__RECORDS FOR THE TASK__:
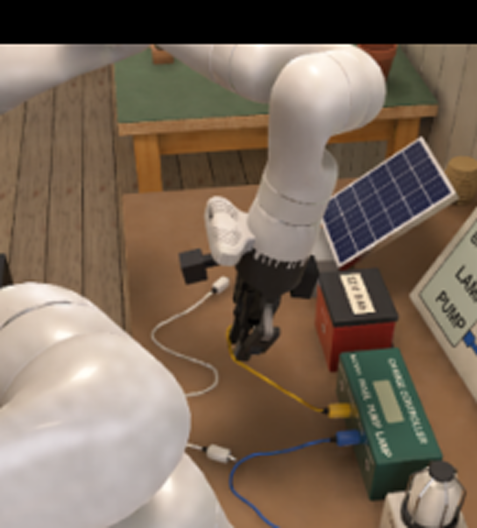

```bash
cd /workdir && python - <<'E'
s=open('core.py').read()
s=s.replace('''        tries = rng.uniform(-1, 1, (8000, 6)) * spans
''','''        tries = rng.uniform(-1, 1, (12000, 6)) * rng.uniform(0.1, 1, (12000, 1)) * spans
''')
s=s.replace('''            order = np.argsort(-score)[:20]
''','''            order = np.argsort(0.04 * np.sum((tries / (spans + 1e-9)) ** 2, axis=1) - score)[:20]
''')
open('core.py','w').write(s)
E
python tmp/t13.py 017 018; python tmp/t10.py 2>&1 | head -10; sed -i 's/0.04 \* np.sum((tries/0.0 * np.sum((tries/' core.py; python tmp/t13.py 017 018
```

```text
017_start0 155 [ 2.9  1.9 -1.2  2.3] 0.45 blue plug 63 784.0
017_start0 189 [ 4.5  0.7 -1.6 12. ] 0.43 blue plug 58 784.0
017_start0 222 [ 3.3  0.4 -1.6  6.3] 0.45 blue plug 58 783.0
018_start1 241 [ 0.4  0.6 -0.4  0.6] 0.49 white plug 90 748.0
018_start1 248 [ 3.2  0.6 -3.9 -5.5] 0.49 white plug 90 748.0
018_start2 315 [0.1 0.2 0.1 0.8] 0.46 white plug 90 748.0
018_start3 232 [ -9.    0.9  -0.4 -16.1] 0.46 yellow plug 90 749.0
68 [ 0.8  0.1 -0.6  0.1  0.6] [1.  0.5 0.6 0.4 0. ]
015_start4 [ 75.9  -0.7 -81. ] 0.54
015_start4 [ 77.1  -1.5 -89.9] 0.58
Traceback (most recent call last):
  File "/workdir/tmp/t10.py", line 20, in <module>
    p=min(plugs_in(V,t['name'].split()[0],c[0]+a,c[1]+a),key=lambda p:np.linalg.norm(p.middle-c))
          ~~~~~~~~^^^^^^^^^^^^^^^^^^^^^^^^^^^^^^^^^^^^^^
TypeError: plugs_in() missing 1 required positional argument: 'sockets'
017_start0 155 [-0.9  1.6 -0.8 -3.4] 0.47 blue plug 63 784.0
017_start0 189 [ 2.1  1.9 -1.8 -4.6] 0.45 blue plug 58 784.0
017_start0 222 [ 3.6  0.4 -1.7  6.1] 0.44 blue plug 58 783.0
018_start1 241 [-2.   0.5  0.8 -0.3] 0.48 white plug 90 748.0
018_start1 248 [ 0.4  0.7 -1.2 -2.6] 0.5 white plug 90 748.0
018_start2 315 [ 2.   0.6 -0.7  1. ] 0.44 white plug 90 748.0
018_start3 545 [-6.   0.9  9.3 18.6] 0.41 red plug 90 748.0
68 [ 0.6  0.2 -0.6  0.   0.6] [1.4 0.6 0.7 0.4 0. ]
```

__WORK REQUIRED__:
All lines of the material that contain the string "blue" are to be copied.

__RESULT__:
017_start0 155 [ 2.9  1.9 -1.2  2.3] 0.45 blue plug 63 784.0
017_start0 189 [ 4.5  0.7 -1.6 12. ] 0.43 blue plug 58 784.0
017_start0 222 [ 3.3  0.4 -1.6  6.3] 0.45 blue plug 58 783.0
017_start0 155 [-0.9  1.6 -0.8 -3.4] 0.47 blue plug 63 784.0
017_start0 189 [ 2.1  1.9 -1.8 -4.6] 0.45 blue plug 58 784.0
017_start0 222 [ 3.6  0.4 -1.7  6.1] 0.44 blue plug 58 783.0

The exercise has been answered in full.